Moat and Competitive Advantages
Competitive Edge
The primary competitive edge of the GraniteShares XOUT U.S. Large Cap ETF lies in its distinct investment strategy. By employing a proprietary exclusionary methodology, it offers investors an alternative to traditional broad-market index funds, potentially providing exposure to a more curated selection of large-cap U.S. companies. This unique approach can appeal to investors seeking to avoid specific company characteristics or to align their investments with particular financial or ethical considerations. Its competitive expense ratio also adds to its appeal.
Risk Analysis
Volatility
The historical volatility of XOUT can be expected to be similar to that of other large-cap U.S. equity ETFs, though its concentrated nature might lead to slightly higher or lower volatility depending on the performance of its selected constituents.
Market Risk
The ETF is subject to market risk, which is the risk that the overall stock market or the specific sectors in which the ETF's holdings are concentrated will decline in value. Additionally, the exclusionary screening methodology introduces a specific risk: if the excluded companies outperform the included companies, the ETF may underperform broader market benchmarks.
Investor Profile
Ideal Investor Profile
The ideal investor for XOUT is someone seeking exposure to U.S. large-cap equities but wants to deviate from standard market-cap weighted indices. This could include investors who are interested in companies that are actively reinvesting profits, have strong balance sheets, or are looking to avoid certain business practices or ESG concerns, as defined by the index methodology.
Market Risk
XOUT is best suited for investors who understand and agree with its exclusionary screening methodology and are looking for a passive investment vehicle with a differentiated approach to the U.S. large-cap market. It may appeal to long-term investors seeking a specific exposure rather than active traders looking for short-term price movements.
Summary
The GraniteShares XOUT U.S. Large Cap ETF (XOUT) offers a differentiated approach to U.S. large-cap equity investing by excluding specific companies based on a proprietary methodology. Its goal is to track the GraniteShares XOUT U.S. Large Cap Index, providing exposure to a curated selection of large U.S. companies. While operating in a highly competitive market, XOUT's unique strategy and competitive expense ratio make it an option for investors seeking an alternative to traditional index funds. Investors should consider its specific methodology and potential deviation from broad market performance.
Similar ETFs
Sources and Disclaimers
Data Sources:
- GraniteShares Official Website
- Financial Data Providers (e.g., ETF.com, Morningstar, Bloomberg - data points are illustrative and subject to real-time updates)
Disclaimers:
This information is for informational purposes only and does not constitute investment advice. ETF holdings, performance, AUM, and other data are subject to change. Investors should conduct their own due diligence and consult with a financial advisor before making investment decisions.

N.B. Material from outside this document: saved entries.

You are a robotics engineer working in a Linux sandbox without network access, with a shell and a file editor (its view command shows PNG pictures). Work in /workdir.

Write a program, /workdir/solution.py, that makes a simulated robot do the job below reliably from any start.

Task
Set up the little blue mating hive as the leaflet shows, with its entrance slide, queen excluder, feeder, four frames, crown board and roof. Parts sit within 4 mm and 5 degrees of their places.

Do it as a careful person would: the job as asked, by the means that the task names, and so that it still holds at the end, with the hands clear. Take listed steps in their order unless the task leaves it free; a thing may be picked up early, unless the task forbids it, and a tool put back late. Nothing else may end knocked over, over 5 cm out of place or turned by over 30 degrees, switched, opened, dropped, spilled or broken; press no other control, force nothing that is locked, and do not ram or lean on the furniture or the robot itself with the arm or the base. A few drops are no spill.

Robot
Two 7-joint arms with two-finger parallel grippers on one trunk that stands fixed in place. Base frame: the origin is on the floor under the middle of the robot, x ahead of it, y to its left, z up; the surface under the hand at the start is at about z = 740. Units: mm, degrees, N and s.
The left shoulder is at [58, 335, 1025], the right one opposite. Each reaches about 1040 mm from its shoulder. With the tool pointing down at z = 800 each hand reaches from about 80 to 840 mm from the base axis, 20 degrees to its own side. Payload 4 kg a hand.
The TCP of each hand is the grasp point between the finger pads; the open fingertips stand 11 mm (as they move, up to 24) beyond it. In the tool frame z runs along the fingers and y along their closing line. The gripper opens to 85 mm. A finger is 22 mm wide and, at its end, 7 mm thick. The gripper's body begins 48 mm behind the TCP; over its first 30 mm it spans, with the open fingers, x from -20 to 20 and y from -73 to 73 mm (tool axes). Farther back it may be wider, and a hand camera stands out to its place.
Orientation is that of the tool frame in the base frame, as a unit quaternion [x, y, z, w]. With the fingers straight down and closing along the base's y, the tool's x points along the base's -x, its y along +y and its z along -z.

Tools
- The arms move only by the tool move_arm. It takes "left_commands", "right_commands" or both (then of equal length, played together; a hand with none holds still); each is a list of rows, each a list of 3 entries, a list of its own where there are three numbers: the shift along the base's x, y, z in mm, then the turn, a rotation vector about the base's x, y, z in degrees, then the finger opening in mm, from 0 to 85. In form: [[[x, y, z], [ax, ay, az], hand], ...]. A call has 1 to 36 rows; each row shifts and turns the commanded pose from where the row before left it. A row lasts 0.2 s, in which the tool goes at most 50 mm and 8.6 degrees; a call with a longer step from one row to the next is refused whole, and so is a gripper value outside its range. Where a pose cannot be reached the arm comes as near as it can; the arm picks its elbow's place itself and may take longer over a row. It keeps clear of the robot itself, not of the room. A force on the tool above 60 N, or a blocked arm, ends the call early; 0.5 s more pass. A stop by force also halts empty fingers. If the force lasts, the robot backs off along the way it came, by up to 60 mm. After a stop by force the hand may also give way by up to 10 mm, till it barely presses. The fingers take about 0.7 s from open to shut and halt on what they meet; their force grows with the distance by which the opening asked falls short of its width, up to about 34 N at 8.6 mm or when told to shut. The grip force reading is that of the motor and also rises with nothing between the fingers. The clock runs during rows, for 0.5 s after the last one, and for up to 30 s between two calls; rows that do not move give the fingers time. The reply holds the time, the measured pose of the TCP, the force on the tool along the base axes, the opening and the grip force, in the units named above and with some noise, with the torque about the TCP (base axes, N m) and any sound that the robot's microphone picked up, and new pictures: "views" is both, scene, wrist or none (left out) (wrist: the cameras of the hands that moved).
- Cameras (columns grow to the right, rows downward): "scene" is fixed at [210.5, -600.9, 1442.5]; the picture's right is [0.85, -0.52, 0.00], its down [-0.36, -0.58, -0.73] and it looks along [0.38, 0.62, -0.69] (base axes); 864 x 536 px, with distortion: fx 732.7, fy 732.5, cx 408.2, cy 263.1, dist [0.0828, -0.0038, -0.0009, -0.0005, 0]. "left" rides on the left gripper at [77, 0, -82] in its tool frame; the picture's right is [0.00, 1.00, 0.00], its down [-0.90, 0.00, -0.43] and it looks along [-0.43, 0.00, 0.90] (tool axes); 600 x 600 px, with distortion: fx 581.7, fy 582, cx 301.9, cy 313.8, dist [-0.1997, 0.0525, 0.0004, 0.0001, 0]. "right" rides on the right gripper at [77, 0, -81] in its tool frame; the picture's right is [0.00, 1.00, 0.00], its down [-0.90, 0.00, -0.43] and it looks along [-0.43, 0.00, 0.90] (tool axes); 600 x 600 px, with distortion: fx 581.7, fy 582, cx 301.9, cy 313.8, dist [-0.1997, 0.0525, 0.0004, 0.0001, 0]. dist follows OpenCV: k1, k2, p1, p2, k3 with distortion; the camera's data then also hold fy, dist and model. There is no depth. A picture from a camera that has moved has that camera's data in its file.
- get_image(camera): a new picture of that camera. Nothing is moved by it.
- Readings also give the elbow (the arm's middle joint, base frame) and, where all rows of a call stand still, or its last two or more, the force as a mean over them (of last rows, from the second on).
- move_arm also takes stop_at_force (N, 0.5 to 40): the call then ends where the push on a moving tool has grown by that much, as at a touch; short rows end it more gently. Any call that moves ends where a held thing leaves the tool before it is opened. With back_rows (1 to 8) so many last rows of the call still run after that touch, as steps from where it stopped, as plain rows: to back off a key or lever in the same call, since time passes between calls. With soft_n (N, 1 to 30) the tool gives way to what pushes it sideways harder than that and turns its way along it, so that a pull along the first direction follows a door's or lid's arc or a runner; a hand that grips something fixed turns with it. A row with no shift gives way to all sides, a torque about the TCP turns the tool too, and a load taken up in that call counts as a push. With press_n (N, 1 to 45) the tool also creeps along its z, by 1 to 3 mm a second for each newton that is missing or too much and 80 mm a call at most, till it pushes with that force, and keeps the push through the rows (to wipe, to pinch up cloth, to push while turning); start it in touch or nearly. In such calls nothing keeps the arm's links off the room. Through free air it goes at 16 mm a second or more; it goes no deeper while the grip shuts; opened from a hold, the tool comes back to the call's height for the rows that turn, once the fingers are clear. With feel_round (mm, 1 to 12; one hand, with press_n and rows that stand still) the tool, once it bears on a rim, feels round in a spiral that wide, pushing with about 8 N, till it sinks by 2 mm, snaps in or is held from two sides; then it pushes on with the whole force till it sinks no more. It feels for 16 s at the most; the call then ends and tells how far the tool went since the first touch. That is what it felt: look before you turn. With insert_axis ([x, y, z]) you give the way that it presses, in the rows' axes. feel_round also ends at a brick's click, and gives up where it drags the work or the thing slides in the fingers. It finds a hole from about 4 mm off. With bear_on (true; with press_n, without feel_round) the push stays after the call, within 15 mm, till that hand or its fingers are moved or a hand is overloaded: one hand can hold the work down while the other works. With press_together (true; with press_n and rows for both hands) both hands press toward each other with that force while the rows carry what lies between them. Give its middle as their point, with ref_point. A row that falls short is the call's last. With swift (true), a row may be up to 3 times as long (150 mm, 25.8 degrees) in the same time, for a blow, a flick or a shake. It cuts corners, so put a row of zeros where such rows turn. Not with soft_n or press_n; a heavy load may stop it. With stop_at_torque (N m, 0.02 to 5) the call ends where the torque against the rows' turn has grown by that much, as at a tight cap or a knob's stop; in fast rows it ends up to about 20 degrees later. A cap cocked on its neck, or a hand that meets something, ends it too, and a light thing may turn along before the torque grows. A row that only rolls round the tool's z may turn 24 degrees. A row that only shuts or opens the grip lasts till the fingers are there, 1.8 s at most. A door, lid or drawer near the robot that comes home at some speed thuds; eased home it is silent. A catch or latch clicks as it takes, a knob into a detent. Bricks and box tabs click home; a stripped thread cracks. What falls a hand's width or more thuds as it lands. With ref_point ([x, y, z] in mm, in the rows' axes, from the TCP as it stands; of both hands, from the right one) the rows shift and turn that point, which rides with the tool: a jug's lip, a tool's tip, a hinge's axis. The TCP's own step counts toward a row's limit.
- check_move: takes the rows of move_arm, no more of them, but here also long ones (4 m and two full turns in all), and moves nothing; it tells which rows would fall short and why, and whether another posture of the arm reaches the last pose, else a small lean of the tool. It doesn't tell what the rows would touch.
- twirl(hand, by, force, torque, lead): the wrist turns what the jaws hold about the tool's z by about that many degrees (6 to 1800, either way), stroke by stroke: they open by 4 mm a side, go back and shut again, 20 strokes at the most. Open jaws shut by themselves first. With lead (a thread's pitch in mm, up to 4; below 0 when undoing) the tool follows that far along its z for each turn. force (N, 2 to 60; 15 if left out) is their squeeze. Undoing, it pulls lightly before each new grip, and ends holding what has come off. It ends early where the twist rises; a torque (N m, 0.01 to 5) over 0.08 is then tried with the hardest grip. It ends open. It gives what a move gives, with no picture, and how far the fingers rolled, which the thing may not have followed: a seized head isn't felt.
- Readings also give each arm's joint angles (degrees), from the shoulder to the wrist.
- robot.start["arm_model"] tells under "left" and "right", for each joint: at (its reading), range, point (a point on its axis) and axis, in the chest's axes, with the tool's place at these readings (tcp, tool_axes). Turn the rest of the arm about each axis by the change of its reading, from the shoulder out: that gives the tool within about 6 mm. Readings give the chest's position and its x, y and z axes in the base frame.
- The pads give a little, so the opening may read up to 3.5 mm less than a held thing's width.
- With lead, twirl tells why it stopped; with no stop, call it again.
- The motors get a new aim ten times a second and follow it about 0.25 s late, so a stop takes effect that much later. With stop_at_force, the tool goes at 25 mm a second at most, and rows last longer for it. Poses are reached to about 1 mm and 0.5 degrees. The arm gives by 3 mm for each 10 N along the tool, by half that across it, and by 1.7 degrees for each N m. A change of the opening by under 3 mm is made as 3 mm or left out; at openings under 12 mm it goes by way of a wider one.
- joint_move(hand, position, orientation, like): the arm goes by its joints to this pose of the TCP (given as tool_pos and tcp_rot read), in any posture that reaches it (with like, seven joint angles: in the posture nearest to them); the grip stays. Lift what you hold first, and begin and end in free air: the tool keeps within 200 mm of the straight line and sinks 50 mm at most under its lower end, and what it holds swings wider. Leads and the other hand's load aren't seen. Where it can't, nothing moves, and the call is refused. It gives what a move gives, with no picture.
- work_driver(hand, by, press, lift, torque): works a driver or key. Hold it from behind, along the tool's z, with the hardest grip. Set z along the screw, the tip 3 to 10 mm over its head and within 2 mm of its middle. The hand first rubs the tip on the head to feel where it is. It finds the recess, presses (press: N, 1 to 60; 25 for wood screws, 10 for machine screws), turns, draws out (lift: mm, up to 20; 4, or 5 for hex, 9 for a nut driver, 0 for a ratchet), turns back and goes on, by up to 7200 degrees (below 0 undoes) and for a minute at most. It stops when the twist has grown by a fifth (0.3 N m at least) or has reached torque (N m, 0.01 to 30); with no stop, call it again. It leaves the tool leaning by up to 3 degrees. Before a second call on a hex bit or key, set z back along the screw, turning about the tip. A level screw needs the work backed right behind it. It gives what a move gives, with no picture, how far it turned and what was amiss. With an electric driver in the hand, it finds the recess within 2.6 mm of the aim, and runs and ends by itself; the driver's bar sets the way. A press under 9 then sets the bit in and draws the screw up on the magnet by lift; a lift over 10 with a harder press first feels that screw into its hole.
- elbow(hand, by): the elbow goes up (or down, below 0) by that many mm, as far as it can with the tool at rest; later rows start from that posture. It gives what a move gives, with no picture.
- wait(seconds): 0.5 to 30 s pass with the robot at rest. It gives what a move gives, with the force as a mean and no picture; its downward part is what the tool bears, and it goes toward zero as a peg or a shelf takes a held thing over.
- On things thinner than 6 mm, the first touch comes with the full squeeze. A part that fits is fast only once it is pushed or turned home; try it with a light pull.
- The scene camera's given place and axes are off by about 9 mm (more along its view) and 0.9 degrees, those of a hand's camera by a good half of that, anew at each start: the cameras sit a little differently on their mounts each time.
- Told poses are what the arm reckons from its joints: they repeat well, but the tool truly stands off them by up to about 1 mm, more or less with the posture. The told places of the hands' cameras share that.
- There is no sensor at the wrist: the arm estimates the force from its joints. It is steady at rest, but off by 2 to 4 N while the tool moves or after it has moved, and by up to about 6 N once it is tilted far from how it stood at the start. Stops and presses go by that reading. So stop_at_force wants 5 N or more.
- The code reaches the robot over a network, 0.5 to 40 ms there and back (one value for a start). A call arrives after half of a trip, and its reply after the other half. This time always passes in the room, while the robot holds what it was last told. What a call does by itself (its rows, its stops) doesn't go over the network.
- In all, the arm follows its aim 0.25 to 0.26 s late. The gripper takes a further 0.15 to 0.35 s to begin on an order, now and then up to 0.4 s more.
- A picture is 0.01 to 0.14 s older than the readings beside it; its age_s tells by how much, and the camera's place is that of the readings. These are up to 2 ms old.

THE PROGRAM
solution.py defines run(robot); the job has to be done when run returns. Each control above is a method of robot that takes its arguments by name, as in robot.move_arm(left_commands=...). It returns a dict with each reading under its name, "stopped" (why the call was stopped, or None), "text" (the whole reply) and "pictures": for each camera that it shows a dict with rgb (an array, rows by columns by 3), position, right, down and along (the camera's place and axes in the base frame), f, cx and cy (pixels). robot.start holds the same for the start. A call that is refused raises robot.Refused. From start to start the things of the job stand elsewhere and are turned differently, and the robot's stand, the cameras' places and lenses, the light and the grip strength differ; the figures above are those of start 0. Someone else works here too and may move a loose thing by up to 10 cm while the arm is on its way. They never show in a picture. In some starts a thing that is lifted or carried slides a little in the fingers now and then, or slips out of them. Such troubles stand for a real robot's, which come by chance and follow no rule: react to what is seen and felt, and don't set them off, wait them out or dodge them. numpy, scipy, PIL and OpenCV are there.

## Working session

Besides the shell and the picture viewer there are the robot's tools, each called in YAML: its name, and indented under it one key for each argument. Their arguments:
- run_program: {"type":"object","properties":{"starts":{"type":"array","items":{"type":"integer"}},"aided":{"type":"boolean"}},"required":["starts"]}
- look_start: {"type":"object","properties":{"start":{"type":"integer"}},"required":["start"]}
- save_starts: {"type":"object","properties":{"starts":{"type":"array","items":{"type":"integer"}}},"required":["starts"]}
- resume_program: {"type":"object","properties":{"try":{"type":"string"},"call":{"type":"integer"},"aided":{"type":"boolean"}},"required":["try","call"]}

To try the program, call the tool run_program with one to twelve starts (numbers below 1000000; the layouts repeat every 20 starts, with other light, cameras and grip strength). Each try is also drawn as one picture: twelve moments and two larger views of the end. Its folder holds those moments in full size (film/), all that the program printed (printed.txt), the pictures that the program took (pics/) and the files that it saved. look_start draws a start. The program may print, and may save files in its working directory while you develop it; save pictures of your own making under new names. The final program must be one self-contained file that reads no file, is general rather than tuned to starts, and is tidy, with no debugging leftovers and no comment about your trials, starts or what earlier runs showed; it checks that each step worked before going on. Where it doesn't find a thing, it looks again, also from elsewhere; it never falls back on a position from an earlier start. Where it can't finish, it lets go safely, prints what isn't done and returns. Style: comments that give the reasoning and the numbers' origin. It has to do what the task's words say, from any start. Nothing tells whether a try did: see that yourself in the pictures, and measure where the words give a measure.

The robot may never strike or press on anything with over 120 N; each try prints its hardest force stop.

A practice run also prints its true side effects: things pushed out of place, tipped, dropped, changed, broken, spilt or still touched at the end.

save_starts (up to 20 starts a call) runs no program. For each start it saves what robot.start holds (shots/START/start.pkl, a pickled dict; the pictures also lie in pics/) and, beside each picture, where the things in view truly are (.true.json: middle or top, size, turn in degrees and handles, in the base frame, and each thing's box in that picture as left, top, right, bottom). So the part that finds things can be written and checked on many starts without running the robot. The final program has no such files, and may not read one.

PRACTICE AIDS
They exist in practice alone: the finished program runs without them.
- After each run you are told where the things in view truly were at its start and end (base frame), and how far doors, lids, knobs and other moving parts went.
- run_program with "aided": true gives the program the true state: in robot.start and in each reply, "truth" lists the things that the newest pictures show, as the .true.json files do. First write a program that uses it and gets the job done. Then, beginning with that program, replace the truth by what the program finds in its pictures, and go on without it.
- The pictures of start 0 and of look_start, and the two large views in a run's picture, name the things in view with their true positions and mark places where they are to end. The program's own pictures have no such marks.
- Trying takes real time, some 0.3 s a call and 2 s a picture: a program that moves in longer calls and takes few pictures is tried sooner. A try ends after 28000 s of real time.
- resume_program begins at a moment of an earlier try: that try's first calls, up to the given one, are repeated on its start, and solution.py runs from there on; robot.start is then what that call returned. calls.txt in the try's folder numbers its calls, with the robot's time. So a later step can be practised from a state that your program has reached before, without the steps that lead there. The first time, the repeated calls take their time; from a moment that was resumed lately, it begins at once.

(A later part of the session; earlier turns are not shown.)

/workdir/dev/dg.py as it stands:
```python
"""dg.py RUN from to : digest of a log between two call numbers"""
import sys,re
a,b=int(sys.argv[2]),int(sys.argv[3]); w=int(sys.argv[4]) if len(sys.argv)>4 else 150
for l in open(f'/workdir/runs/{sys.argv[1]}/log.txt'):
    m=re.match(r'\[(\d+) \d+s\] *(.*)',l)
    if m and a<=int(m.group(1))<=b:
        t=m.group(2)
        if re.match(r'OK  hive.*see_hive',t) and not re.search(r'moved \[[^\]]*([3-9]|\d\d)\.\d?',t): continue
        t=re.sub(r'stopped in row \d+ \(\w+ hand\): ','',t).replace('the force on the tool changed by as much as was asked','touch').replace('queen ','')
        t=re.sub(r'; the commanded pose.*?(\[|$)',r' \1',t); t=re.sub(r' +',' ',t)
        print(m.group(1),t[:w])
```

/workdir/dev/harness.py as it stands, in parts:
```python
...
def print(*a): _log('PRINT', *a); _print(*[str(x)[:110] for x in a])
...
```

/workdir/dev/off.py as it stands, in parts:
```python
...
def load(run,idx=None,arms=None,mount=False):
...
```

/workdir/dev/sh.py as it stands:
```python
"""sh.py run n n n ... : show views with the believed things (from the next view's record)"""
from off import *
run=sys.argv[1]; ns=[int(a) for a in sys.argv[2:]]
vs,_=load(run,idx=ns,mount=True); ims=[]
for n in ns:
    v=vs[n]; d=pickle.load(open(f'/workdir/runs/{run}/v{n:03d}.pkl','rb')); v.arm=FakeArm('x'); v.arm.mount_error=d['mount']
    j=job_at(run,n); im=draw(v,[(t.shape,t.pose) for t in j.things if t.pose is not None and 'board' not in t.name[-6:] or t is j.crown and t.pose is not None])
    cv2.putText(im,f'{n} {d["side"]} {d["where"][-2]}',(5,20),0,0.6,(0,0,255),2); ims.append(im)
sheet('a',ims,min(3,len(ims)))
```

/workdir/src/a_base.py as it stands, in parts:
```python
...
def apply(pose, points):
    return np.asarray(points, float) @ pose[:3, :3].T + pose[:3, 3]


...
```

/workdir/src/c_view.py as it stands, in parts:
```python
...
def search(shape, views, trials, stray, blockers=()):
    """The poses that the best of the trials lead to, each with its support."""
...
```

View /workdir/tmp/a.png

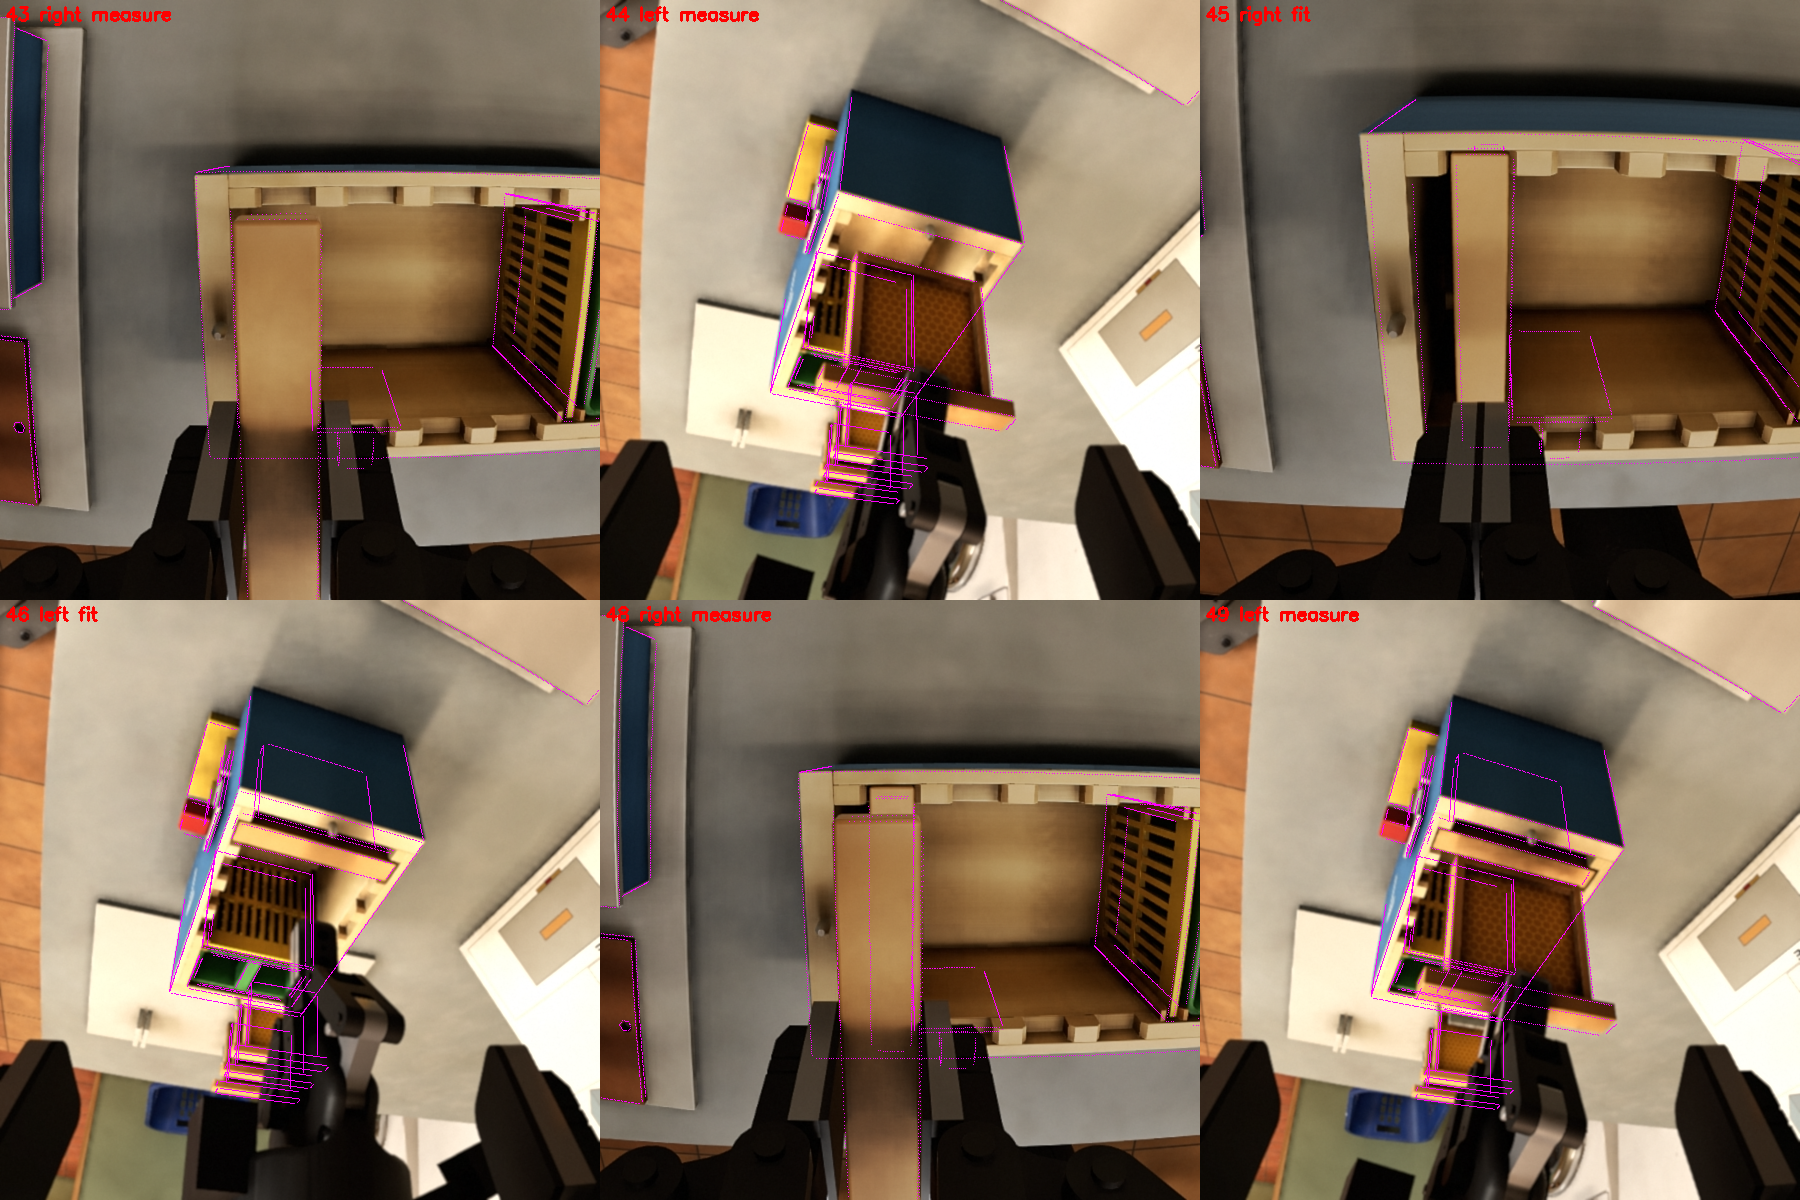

AI Summarization is directionally correct and might not be accurate.
Summarized information shown could be a few years old and not current.
Fundamental Rating based on AI could be based on old data.
AI-generated summaries may have inaccuracies (hallucinations). Please verify the information before taking action.
About GraniteShares XOUT U.S. Large Cap ETF
Exchange NYSE ARCA | Headquaters - | ||
IPO Launch date - | CEO - | ||
Sector - | Industry - | Full time employees - | Website |
Full time employees - | Website | ||
The fund seeks to achieve its investment objective by investing, under normal circumstances, at least 80% of its assets (exclusive of collateral held from securities lending) in the securities included in the index. The index is designed by Nasdaq Inc. (the "index provider") to track the performance of large-cap, U.S.-listed companies, with high disruption scores.